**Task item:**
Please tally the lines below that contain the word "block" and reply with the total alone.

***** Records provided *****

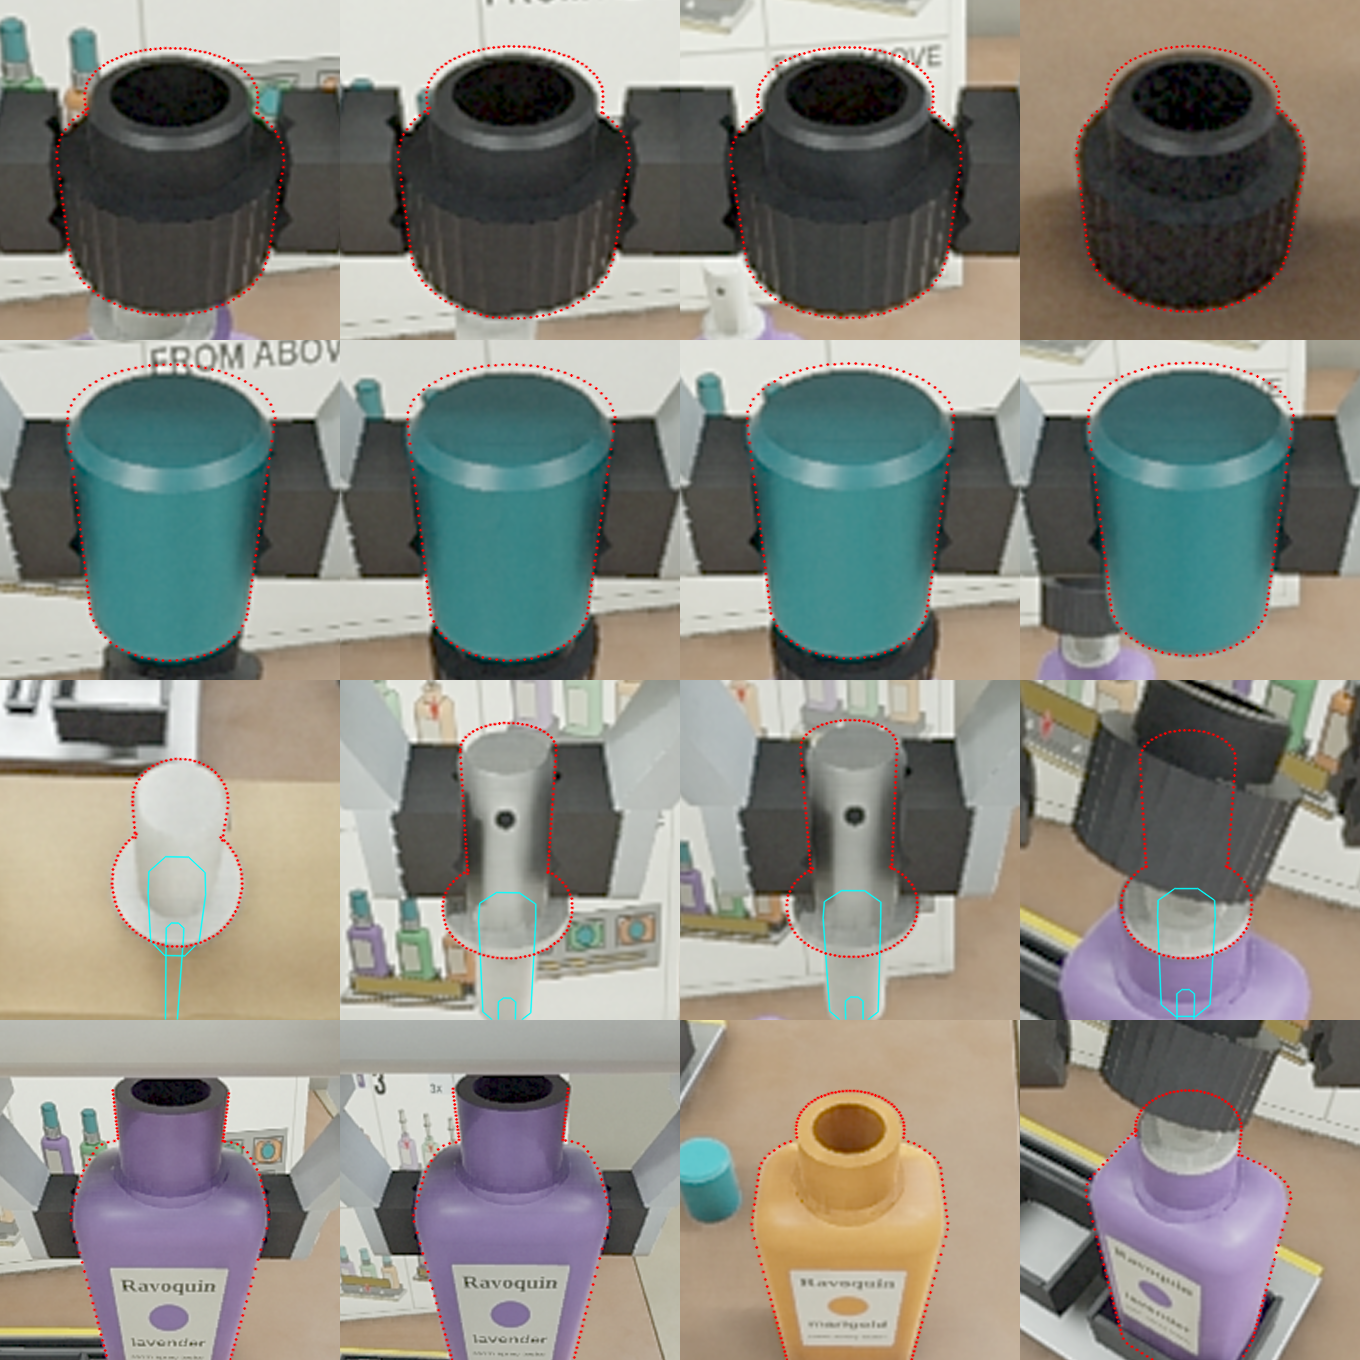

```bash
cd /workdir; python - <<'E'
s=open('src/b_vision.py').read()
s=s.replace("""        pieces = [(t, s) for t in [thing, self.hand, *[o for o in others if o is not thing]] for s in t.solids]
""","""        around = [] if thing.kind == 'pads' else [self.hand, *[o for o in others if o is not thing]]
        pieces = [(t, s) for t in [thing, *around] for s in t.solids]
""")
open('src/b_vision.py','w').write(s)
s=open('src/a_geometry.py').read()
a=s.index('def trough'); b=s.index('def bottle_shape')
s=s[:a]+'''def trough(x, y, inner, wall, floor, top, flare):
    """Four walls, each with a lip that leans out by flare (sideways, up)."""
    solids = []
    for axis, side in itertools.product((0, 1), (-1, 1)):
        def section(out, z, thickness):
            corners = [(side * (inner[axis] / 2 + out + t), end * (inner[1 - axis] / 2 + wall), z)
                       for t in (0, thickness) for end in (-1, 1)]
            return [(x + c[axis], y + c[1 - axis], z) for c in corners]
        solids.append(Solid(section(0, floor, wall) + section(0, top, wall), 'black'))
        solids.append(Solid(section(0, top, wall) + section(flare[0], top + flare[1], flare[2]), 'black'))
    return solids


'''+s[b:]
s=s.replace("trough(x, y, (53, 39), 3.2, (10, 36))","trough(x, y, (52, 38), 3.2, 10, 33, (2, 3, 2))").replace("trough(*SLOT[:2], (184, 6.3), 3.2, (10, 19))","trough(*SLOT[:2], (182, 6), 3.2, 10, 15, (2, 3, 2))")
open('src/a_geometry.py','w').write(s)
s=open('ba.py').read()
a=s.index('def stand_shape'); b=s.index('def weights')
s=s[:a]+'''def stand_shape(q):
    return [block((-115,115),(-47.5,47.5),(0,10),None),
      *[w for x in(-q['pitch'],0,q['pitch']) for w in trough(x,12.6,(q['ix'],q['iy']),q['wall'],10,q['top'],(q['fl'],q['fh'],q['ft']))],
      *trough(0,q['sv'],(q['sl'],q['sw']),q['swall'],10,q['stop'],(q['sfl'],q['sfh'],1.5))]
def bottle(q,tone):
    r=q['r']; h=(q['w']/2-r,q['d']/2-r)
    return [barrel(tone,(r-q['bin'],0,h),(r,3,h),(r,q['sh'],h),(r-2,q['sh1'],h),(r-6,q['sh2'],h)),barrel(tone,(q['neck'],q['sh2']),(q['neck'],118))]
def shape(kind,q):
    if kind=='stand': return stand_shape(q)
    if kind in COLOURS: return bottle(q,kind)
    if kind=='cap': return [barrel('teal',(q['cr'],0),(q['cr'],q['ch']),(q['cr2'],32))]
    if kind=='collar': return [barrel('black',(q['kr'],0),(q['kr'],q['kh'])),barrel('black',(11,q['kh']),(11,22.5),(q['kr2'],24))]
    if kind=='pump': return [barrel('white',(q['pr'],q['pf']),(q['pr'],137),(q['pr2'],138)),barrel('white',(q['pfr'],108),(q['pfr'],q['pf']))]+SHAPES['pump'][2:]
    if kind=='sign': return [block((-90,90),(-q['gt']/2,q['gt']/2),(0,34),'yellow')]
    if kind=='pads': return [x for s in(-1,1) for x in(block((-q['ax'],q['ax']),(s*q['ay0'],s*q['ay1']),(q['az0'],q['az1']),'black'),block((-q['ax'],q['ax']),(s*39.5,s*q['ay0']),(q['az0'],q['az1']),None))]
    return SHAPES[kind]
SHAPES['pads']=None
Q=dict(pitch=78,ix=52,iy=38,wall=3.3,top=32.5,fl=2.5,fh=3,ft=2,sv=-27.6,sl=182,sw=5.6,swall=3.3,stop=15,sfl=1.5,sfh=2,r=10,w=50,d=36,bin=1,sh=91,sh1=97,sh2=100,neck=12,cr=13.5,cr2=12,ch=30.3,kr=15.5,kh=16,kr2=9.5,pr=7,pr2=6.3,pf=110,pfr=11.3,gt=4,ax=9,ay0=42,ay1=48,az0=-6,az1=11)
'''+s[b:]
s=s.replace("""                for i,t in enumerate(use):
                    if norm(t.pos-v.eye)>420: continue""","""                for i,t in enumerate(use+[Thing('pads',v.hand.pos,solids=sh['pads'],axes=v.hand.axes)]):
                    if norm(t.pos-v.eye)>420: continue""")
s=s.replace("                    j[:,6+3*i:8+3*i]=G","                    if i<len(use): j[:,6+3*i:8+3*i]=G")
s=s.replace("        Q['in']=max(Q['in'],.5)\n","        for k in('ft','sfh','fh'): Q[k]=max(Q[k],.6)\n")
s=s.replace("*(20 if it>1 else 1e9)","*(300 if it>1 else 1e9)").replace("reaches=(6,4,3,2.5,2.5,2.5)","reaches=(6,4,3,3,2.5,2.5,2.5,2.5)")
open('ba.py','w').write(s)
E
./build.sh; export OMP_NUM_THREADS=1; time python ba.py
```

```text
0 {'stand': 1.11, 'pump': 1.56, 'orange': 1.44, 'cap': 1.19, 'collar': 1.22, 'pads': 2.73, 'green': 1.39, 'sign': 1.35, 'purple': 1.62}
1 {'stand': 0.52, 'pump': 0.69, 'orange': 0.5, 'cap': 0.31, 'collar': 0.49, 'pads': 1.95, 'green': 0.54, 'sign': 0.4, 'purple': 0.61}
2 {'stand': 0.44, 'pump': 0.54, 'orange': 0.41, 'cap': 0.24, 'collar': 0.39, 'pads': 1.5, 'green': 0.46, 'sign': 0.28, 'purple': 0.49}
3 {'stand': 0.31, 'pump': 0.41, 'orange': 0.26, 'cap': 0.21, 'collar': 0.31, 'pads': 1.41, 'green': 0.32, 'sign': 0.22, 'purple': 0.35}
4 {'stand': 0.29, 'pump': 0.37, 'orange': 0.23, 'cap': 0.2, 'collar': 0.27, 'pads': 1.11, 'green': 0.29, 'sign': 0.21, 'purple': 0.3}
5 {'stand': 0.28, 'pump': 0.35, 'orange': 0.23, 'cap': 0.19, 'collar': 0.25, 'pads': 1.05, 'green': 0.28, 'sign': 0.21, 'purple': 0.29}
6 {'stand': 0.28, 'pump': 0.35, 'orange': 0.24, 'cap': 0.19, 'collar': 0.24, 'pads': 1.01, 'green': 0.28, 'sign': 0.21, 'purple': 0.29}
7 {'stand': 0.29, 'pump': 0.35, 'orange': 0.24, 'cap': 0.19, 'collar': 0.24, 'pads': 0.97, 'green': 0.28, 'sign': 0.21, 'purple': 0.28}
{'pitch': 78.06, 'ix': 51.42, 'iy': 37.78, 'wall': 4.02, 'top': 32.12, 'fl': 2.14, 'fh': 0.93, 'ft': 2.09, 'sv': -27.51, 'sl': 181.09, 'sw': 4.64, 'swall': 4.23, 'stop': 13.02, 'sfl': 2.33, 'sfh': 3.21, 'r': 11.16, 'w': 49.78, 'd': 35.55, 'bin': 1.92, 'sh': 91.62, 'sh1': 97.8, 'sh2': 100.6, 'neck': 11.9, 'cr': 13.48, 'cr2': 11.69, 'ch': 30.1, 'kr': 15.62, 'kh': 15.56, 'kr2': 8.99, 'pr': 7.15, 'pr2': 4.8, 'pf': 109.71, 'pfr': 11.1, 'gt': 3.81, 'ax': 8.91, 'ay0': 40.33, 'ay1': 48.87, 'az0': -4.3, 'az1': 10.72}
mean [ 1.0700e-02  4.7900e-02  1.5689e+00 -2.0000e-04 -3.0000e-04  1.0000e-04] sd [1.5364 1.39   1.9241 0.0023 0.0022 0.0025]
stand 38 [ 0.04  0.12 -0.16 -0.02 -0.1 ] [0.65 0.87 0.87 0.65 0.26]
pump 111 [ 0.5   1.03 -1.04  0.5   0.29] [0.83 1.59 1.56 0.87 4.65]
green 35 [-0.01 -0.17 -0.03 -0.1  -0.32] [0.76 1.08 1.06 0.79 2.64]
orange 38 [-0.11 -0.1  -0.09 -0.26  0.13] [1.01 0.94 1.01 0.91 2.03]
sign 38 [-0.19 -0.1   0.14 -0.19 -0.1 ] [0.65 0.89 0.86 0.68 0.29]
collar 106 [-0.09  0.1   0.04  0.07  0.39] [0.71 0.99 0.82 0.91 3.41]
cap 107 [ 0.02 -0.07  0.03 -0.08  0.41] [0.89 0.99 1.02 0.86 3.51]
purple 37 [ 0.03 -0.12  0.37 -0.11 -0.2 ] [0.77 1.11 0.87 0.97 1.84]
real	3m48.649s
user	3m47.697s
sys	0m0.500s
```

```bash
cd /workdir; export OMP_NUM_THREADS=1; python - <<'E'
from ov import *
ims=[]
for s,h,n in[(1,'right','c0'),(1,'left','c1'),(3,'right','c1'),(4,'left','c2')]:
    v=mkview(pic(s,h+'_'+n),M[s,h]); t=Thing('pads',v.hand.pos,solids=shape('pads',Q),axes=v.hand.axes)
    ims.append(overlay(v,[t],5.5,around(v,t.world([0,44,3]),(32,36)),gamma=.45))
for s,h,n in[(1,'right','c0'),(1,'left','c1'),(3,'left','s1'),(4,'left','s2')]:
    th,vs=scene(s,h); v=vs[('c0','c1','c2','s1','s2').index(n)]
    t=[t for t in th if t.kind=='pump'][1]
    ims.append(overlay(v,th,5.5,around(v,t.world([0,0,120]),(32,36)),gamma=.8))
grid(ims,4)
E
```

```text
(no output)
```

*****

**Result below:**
3